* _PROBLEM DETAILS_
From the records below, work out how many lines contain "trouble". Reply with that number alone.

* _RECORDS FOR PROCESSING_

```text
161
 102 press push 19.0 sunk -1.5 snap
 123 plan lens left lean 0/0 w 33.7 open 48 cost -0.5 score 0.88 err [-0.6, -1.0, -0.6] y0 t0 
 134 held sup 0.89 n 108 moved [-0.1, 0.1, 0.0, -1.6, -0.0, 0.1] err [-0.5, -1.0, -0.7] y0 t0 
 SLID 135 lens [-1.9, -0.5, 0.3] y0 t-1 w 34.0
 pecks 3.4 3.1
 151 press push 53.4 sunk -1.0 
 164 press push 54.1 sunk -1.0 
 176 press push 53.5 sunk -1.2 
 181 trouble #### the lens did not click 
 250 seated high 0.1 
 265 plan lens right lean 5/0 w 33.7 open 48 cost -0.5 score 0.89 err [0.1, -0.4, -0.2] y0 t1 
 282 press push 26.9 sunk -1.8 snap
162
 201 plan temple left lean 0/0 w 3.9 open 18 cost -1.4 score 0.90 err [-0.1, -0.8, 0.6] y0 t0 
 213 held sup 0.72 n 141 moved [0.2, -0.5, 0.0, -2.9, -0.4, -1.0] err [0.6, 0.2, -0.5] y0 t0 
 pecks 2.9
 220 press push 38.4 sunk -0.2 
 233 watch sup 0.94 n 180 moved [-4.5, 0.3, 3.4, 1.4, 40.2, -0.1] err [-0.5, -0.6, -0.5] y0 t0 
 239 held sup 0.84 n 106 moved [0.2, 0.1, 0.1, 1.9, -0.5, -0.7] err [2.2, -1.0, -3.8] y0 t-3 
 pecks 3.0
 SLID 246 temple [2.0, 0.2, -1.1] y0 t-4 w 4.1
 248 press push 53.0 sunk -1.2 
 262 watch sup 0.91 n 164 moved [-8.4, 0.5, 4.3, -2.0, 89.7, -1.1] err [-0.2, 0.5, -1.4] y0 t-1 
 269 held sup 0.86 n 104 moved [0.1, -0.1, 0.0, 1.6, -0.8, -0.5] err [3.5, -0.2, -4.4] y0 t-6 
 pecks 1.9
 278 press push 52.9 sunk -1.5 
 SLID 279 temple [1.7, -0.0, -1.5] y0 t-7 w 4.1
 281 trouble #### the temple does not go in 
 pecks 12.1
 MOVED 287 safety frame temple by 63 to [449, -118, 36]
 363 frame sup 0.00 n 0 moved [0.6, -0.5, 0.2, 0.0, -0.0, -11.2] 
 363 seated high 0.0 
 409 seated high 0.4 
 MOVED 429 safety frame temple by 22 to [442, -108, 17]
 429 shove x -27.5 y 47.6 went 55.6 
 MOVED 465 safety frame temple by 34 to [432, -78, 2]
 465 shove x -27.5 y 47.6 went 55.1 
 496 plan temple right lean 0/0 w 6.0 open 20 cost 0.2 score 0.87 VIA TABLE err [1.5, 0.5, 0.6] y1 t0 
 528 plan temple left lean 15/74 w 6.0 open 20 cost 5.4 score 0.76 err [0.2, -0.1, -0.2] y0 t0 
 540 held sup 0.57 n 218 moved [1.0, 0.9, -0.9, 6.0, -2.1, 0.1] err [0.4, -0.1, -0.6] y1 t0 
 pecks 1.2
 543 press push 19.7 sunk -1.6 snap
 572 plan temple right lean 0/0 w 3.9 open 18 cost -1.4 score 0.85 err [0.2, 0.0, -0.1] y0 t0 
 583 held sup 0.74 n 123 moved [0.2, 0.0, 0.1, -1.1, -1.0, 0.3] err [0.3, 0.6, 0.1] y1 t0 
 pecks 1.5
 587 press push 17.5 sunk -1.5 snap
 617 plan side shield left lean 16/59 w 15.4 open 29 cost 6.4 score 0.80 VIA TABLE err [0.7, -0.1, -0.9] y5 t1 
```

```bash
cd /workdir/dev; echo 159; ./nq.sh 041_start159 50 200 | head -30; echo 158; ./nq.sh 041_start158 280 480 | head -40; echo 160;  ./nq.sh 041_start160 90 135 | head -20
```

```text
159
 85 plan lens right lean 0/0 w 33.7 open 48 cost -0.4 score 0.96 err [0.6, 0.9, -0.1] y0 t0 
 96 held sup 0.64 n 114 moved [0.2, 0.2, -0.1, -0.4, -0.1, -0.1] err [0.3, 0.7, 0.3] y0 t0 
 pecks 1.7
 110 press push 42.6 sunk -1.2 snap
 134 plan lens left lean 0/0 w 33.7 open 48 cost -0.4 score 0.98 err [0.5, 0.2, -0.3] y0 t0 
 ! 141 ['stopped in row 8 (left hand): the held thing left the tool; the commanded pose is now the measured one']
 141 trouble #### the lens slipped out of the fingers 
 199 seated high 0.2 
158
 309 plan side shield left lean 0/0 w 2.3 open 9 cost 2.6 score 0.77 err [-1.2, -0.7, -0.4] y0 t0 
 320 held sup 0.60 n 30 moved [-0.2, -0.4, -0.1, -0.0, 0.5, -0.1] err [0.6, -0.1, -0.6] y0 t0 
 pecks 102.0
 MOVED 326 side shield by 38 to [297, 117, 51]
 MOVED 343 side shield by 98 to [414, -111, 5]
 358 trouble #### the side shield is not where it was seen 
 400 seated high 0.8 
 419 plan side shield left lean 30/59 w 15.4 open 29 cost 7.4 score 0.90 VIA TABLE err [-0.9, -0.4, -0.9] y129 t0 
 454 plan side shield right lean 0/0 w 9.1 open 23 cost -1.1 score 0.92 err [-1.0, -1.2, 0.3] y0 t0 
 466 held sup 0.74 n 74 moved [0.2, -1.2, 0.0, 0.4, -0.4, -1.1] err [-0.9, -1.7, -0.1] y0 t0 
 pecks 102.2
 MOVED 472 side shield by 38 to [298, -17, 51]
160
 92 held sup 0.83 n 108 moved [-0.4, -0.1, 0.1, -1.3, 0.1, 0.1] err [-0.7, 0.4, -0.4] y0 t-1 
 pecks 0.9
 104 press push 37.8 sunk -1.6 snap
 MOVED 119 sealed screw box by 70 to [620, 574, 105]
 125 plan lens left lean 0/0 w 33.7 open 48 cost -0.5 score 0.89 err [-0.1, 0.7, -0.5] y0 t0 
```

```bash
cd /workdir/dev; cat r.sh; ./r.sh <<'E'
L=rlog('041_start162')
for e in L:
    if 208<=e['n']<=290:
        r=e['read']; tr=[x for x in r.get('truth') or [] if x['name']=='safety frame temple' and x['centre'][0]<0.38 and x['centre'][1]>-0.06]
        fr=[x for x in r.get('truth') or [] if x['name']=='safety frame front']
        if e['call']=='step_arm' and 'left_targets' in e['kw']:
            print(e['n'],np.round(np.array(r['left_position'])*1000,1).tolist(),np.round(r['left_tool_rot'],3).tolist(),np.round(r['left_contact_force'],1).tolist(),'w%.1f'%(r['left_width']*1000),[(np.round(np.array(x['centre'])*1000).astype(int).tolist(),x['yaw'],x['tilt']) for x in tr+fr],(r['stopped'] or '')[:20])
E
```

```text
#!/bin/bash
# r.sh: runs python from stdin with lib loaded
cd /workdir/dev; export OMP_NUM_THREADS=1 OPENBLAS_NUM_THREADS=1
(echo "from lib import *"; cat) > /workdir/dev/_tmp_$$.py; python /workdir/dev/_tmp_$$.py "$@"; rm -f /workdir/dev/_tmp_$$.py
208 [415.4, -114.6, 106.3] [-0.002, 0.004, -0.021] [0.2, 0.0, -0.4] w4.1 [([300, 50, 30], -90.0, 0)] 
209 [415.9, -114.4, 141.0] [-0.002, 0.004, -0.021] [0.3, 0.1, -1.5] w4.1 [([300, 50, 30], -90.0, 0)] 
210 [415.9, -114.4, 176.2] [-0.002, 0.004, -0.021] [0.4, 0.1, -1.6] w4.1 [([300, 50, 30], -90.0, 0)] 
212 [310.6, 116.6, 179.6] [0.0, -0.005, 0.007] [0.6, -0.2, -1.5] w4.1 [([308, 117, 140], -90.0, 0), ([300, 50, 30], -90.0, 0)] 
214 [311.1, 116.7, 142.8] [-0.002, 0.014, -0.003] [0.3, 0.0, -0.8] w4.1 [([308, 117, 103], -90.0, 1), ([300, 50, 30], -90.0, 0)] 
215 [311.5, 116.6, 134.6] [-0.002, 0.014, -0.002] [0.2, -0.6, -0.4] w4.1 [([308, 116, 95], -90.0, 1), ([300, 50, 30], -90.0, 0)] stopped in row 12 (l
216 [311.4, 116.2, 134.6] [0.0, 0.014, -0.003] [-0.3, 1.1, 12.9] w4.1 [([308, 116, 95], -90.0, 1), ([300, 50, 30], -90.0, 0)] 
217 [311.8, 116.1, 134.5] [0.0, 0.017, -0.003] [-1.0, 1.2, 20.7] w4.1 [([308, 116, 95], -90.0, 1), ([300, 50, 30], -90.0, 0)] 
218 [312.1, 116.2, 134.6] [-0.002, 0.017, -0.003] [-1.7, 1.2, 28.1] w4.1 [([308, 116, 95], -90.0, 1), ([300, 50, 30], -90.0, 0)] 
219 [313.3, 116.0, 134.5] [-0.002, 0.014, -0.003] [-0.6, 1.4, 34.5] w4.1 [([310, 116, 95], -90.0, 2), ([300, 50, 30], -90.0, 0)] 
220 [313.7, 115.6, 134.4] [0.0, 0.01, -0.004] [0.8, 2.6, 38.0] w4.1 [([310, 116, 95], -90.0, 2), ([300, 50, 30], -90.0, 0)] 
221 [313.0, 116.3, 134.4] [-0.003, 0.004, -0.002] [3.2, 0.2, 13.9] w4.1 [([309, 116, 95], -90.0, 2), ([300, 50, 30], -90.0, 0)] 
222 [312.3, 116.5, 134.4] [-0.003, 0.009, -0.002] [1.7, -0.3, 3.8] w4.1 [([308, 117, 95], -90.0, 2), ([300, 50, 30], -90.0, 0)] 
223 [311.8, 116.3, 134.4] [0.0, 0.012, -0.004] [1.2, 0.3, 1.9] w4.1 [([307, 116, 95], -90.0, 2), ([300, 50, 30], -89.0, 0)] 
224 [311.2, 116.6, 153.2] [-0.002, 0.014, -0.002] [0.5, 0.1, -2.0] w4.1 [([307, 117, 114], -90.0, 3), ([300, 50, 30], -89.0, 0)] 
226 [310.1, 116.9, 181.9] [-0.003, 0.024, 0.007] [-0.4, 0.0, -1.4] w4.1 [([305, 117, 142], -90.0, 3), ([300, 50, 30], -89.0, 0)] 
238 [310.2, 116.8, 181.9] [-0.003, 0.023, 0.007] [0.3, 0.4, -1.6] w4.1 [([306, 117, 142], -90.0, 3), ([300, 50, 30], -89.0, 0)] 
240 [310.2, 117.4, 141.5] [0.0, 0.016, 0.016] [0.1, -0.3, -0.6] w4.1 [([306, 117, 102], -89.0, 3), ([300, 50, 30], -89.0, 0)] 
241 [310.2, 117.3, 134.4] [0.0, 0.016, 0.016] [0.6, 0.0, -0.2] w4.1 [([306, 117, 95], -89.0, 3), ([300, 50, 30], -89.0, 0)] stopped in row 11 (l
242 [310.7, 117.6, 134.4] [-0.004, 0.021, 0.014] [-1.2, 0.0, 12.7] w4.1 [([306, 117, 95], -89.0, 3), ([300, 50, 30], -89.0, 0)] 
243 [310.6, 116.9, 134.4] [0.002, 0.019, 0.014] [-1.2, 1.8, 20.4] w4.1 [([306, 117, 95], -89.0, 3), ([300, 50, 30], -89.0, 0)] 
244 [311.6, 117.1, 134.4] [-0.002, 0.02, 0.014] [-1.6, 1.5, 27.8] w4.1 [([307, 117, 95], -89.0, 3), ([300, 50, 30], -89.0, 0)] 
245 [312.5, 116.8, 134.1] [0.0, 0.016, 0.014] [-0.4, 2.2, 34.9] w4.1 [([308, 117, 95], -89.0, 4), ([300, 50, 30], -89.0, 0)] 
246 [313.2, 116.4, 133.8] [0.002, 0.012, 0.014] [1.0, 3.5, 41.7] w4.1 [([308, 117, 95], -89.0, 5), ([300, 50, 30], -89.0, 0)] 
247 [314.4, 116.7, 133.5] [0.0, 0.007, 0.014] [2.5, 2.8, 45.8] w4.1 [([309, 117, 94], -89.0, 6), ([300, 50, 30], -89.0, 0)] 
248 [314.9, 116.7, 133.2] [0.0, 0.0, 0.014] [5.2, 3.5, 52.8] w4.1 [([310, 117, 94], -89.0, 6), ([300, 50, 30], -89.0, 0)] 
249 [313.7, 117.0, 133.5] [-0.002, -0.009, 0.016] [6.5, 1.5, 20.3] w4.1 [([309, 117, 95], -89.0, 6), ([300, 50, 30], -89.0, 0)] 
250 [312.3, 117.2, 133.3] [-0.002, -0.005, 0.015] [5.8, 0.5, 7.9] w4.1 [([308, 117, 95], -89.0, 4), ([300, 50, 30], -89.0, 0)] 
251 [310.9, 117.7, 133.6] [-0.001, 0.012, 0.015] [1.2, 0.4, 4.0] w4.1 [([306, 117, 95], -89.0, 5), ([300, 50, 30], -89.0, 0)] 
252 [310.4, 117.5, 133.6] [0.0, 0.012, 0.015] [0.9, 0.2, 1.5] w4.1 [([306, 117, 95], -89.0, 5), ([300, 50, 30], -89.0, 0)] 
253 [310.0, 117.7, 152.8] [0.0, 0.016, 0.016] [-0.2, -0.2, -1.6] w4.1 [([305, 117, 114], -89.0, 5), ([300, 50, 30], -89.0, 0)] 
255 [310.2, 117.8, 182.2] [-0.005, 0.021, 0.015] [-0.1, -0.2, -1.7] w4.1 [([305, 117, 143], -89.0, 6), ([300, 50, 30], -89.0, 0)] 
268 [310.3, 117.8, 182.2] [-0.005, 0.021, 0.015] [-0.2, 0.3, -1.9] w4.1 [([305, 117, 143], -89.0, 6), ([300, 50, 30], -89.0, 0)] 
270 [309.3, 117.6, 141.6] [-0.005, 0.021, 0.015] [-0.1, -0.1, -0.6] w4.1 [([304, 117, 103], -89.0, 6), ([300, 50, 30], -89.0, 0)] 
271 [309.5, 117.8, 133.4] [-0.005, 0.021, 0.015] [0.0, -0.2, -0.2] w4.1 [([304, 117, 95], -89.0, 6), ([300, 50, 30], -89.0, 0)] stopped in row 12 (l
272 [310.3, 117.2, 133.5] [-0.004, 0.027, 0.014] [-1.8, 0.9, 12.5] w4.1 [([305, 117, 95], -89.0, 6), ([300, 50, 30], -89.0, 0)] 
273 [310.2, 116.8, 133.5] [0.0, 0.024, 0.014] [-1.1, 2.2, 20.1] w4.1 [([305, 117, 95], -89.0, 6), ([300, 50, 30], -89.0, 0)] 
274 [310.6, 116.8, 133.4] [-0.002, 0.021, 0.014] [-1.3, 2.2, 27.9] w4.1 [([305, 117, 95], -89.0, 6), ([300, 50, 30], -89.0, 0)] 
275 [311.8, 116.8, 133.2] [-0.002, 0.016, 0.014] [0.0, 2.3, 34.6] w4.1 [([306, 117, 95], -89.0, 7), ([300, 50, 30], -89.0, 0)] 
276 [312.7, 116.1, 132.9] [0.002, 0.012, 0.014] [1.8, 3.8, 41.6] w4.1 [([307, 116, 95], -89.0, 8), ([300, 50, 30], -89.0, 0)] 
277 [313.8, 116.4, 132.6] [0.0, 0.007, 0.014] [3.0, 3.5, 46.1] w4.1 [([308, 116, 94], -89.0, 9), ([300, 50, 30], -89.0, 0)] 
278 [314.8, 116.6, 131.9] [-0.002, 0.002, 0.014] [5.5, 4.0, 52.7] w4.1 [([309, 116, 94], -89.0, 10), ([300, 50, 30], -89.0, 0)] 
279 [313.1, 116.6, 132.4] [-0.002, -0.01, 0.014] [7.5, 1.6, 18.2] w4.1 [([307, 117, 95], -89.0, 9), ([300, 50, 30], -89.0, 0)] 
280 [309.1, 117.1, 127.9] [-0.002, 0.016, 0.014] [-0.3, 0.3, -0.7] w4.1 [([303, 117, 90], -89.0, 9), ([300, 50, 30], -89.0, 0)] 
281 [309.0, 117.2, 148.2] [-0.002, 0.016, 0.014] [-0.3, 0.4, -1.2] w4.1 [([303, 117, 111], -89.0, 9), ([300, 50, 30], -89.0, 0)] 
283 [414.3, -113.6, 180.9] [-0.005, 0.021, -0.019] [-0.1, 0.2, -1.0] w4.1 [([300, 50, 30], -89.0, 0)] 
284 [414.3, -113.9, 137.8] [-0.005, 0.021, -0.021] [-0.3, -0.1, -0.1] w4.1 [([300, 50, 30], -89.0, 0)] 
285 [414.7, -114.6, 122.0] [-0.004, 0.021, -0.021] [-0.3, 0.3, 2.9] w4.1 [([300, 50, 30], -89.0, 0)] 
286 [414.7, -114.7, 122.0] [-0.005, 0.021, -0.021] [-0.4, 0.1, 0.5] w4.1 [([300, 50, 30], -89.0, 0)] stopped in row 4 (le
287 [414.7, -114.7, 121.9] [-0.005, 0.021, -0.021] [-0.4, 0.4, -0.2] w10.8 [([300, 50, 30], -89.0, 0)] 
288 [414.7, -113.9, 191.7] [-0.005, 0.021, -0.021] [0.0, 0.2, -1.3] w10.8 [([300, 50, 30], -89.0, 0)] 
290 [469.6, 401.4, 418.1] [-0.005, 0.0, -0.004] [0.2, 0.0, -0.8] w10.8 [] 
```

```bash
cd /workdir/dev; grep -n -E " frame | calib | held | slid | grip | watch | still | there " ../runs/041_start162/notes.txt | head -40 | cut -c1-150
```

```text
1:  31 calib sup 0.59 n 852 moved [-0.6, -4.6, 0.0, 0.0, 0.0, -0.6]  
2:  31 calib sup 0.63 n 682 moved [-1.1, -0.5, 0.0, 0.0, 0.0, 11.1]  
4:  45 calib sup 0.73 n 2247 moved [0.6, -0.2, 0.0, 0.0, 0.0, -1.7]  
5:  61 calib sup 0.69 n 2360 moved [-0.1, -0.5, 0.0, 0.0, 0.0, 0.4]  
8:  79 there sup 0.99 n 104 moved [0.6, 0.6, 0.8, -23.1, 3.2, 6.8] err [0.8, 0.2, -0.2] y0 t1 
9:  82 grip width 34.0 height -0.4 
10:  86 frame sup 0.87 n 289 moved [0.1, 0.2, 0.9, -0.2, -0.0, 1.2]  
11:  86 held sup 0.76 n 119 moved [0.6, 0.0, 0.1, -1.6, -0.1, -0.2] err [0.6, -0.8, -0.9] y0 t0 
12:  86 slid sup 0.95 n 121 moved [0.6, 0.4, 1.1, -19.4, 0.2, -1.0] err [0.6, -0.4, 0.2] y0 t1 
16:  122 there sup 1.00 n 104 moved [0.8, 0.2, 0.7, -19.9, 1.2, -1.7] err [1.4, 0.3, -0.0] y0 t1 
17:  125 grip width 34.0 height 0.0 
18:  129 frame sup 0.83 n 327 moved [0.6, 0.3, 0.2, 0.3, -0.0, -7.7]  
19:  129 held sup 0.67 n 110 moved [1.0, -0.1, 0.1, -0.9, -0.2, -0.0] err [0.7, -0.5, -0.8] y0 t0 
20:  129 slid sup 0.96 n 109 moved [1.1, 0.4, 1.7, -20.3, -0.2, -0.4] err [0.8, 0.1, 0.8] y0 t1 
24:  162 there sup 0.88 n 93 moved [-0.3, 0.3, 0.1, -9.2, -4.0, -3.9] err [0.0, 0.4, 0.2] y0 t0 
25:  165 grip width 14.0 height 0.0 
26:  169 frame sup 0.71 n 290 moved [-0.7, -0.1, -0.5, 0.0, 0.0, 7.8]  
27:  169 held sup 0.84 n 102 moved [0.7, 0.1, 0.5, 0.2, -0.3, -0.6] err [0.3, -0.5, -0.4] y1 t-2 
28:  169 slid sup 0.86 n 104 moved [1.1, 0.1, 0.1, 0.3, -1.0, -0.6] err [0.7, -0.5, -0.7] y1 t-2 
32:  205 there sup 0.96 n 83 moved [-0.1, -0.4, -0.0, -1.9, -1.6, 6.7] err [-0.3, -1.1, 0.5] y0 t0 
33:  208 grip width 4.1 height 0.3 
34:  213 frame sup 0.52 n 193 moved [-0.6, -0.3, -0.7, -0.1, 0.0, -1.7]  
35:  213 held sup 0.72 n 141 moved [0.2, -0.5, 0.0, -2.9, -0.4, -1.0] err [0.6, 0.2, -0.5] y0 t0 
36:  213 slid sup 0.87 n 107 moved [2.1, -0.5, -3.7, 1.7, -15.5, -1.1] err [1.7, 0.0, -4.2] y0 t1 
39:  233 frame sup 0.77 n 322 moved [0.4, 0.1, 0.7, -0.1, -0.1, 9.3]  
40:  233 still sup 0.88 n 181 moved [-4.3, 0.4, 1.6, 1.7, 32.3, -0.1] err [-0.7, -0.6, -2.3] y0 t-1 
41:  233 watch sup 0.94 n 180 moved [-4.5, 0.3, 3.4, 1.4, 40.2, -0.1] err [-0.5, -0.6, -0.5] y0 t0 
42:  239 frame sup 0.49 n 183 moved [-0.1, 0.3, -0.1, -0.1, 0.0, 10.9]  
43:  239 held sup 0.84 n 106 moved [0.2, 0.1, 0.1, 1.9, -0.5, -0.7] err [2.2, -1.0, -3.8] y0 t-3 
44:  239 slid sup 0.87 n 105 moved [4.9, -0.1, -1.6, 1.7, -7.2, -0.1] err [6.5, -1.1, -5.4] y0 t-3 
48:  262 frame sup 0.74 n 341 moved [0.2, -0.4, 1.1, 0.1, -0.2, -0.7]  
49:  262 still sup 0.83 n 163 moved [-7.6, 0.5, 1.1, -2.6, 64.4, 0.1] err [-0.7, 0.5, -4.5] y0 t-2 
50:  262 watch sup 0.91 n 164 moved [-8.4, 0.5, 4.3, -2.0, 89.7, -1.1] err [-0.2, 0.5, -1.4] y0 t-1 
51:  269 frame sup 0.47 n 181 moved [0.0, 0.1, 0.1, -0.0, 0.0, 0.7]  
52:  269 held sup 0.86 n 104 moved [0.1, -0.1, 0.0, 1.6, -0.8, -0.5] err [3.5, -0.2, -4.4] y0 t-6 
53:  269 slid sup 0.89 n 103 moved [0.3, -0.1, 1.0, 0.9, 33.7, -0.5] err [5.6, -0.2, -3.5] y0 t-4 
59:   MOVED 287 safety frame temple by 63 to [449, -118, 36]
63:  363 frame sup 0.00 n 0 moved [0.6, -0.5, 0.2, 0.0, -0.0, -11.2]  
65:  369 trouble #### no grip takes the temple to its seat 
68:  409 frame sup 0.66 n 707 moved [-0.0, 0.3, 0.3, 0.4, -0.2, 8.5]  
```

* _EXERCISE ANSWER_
5